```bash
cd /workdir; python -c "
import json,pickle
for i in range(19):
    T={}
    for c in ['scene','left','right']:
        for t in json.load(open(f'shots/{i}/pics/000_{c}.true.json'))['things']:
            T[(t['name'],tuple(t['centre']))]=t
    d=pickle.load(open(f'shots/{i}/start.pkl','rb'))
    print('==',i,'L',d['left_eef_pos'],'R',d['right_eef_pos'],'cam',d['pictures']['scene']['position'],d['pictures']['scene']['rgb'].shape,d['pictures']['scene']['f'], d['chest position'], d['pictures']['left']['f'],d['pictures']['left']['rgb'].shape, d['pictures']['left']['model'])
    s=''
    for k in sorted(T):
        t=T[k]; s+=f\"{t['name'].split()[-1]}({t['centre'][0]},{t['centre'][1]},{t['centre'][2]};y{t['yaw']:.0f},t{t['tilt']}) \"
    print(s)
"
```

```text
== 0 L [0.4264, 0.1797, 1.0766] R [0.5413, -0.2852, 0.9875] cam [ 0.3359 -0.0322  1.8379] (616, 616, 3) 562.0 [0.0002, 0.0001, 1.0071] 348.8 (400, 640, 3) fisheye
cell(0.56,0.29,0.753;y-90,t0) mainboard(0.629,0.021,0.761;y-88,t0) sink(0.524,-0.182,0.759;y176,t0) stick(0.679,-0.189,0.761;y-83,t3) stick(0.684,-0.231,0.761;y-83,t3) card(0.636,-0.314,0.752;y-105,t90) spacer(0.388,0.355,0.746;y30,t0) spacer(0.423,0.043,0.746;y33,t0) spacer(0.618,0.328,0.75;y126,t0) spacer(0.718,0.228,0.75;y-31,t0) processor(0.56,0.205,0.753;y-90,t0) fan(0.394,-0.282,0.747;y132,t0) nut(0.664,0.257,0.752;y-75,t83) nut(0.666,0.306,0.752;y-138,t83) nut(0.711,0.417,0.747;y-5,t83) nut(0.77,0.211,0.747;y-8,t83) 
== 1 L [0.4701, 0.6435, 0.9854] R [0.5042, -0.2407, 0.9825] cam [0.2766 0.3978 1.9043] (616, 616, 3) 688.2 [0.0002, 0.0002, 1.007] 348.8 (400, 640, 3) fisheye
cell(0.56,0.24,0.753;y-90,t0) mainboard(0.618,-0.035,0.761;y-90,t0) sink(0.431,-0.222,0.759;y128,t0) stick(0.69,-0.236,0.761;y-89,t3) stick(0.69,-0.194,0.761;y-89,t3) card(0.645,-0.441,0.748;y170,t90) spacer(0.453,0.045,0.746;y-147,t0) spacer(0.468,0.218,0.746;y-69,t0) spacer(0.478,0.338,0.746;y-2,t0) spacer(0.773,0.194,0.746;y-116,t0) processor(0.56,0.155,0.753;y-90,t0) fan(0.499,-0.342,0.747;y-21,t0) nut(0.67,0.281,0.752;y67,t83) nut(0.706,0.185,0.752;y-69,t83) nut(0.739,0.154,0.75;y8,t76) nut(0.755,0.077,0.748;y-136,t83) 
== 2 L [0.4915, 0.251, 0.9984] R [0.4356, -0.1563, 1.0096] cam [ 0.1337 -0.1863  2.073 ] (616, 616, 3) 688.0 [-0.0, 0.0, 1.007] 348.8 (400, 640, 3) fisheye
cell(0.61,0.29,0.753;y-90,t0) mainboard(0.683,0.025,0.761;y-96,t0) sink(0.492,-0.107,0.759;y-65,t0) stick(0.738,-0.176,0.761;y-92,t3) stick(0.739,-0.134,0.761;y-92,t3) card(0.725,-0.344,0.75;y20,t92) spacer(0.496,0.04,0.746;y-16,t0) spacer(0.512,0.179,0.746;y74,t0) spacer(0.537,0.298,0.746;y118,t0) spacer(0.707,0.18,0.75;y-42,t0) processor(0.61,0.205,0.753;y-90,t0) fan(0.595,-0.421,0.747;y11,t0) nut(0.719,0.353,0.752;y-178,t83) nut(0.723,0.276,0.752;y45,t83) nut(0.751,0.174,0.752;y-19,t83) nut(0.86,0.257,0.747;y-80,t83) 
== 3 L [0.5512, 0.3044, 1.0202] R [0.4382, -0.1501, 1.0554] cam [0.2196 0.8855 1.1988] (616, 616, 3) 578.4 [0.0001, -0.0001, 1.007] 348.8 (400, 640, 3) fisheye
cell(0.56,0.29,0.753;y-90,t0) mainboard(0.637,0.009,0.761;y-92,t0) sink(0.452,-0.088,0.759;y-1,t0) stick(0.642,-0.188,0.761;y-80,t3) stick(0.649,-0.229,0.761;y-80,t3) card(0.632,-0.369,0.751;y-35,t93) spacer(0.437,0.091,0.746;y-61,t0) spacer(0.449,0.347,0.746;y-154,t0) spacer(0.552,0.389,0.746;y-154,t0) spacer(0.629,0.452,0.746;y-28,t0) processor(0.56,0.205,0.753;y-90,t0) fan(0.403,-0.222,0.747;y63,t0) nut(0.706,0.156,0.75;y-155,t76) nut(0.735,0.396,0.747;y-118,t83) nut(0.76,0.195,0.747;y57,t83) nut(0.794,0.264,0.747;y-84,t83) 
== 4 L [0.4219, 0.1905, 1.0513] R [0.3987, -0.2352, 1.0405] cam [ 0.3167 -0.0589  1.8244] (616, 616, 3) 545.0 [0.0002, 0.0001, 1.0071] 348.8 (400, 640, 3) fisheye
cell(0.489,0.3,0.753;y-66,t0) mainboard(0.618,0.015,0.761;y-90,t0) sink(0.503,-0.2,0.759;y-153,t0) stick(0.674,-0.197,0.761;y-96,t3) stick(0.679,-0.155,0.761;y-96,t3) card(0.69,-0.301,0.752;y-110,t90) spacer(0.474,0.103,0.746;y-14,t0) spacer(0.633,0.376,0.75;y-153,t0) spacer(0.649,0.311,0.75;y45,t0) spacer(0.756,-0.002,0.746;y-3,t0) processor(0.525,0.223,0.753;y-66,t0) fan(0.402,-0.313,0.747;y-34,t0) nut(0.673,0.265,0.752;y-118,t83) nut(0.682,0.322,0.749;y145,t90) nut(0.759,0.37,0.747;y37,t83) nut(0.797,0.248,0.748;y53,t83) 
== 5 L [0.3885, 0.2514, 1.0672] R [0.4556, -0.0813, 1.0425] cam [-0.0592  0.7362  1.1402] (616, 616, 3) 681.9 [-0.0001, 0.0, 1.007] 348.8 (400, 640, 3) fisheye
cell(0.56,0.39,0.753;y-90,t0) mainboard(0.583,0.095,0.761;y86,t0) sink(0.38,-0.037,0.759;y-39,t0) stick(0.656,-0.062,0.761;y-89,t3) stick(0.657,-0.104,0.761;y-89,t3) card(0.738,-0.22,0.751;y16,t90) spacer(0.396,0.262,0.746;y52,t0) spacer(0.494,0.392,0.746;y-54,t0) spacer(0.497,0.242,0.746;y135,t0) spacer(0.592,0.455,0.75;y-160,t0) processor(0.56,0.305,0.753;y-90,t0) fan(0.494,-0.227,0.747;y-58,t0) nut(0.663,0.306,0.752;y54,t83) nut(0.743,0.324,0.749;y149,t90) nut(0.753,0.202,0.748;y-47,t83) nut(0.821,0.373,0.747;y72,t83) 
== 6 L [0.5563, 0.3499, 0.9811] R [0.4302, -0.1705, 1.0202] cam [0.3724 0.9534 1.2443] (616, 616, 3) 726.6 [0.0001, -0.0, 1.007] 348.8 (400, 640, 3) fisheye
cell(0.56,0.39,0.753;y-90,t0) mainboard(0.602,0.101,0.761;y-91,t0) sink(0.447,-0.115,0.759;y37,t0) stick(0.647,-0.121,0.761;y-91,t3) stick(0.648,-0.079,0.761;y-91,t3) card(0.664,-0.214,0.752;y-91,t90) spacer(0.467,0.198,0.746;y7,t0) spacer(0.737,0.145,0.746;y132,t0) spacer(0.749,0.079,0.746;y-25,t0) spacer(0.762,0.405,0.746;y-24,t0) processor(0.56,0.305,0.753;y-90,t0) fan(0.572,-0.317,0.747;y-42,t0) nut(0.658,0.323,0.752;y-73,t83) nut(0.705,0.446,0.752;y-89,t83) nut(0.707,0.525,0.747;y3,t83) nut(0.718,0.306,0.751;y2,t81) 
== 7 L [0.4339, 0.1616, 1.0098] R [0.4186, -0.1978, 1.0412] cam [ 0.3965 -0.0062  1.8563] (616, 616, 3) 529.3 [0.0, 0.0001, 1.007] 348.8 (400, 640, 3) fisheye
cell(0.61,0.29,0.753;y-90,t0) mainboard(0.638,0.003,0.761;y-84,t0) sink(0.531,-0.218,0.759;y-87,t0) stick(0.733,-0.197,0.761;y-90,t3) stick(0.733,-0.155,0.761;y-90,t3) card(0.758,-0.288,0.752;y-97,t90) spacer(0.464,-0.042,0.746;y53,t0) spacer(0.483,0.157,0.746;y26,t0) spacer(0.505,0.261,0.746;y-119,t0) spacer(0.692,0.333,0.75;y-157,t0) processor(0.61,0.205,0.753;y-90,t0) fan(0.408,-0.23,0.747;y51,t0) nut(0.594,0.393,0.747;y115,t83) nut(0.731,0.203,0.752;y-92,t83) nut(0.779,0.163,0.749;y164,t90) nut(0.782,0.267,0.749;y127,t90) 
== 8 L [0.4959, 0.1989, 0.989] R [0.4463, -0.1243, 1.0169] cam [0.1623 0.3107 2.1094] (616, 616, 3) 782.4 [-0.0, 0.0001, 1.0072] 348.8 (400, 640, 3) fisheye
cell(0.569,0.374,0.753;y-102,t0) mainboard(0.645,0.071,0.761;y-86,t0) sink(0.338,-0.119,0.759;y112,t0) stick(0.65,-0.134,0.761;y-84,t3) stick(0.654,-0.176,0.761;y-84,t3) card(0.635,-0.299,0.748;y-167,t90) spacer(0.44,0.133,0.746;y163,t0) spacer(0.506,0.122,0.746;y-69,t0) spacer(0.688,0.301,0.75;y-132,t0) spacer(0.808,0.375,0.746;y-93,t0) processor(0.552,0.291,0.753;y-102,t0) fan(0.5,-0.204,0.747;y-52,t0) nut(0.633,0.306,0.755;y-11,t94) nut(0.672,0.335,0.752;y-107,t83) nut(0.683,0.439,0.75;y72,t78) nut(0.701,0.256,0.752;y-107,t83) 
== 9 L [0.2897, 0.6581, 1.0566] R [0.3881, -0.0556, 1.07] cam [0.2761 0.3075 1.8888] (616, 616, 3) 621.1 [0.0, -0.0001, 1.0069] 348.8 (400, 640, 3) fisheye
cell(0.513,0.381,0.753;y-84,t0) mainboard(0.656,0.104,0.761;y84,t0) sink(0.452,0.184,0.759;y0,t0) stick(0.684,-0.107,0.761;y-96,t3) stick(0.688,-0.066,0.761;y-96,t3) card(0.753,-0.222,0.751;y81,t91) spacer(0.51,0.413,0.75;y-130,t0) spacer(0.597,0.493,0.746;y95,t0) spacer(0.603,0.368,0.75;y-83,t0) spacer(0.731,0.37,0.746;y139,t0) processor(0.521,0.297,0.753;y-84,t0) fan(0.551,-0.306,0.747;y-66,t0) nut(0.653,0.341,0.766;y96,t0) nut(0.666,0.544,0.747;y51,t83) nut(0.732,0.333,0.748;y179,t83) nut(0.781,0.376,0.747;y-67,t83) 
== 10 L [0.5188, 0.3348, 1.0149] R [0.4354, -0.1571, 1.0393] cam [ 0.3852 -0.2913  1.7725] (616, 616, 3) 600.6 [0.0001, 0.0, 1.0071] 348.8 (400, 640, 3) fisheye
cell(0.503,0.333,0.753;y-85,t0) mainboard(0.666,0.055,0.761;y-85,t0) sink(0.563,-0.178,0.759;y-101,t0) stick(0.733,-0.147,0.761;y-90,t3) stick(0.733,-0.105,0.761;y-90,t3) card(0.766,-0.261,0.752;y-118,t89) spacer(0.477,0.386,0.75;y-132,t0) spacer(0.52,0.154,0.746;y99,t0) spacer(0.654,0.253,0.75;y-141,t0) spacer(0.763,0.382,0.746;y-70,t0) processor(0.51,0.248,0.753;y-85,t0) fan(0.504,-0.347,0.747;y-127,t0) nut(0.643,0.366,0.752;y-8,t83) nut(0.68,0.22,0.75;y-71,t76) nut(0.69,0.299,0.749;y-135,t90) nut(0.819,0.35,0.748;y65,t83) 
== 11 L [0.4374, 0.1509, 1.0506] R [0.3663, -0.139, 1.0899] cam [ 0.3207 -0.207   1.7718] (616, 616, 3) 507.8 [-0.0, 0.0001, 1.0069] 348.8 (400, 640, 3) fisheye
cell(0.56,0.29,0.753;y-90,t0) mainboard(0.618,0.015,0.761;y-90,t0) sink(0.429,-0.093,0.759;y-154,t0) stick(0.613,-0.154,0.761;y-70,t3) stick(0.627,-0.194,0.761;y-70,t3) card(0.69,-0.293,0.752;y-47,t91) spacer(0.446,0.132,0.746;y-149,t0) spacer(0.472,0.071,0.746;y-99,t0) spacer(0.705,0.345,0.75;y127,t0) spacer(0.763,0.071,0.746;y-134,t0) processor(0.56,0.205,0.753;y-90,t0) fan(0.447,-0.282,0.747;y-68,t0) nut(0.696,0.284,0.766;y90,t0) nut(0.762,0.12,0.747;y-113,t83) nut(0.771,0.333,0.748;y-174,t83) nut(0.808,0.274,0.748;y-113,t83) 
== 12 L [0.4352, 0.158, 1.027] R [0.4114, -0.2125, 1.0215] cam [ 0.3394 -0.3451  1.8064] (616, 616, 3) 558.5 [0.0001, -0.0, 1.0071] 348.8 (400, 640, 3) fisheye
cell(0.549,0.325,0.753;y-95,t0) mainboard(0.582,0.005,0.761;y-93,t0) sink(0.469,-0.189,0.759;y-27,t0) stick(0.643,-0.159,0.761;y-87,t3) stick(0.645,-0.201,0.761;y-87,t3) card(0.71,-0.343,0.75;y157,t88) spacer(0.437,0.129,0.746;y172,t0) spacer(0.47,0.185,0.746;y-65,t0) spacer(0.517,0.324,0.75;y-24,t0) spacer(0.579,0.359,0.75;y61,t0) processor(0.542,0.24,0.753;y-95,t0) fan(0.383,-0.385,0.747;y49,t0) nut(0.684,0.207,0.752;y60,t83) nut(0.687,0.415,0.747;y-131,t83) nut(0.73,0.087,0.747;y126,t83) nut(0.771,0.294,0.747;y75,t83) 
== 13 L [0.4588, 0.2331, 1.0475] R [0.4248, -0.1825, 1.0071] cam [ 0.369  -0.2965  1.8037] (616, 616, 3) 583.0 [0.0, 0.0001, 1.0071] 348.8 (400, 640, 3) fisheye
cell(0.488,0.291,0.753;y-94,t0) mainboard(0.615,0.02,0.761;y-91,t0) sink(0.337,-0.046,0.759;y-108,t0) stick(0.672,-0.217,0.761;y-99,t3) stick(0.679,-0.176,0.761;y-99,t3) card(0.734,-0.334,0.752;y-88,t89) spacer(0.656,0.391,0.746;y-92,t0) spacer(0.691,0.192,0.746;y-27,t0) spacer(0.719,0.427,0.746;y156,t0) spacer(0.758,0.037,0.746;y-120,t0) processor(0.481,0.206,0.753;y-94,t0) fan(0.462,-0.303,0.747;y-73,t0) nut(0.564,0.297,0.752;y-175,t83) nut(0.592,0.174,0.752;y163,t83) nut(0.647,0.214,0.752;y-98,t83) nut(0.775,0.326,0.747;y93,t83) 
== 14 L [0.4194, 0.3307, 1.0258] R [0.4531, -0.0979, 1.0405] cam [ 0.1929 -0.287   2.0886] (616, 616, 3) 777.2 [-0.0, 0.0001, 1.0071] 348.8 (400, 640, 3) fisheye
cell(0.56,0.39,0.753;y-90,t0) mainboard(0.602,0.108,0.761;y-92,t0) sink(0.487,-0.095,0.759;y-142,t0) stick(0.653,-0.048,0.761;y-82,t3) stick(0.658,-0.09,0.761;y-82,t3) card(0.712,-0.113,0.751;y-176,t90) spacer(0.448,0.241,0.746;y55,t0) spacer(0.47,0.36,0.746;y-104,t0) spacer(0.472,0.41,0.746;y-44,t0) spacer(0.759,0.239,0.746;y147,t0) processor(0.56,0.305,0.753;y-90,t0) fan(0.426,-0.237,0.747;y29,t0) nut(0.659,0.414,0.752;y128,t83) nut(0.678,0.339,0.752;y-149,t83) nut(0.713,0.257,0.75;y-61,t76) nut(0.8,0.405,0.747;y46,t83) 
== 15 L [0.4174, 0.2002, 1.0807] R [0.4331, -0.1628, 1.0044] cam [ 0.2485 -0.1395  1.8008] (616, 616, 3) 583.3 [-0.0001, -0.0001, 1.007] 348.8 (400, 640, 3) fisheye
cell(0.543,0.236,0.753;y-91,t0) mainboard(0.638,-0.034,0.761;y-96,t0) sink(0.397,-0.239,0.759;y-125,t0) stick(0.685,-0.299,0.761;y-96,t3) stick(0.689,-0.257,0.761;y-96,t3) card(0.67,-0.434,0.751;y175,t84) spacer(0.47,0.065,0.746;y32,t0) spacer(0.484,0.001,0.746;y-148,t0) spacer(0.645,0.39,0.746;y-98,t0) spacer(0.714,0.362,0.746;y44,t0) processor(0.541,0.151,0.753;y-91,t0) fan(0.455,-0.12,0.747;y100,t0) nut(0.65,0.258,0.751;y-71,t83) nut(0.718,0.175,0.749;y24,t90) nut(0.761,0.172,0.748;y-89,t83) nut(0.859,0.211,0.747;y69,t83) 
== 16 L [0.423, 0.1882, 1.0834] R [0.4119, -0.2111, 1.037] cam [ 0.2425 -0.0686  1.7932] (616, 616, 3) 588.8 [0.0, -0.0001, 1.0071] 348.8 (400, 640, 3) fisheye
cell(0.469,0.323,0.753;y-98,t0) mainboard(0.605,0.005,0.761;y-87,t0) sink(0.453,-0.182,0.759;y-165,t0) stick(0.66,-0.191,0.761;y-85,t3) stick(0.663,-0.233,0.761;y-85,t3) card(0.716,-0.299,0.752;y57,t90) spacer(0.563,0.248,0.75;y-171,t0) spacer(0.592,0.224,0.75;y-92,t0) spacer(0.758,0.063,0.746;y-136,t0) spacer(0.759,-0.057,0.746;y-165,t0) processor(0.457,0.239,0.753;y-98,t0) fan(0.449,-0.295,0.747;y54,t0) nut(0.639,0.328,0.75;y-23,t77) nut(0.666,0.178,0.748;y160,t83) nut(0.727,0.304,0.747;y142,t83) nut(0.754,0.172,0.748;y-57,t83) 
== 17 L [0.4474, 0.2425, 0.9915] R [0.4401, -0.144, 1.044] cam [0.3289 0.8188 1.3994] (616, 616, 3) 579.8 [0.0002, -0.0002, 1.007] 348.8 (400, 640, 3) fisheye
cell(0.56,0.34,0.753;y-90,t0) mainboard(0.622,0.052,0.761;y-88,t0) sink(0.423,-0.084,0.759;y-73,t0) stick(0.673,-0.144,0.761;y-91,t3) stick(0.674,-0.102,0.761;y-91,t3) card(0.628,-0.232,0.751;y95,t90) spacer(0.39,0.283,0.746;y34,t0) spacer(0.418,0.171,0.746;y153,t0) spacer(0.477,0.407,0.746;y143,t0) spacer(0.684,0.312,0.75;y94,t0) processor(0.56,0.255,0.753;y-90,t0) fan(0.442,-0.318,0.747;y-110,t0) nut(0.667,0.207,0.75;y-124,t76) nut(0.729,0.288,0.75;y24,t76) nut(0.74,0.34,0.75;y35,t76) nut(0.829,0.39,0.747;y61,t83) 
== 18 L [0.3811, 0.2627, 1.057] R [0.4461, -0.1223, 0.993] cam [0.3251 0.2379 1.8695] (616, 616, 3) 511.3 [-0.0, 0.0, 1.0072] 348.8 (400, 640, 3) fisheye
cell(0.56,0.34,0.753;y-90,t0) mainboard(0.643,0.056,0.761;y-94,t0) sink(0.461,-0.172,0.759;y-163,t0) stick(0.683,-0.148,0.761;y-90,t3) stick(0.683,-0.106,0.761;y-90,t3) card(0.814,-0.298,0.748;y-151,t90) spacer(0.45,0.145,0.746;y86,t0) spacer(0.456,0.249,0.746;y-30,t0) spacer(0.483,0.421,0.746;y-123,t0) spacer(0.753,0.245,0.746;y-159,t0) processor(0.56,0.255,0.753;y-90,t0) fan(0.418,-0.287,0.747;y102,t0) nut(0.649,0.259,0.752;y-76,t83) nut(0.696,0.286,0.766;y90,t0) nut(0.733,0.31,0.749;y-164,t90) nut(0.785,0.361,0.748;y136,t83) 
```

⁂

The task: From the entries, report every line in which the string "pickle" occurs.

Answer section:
import json,pickle
    d=pickle.load(open(f'shots/{i}/start.pkl','rb'))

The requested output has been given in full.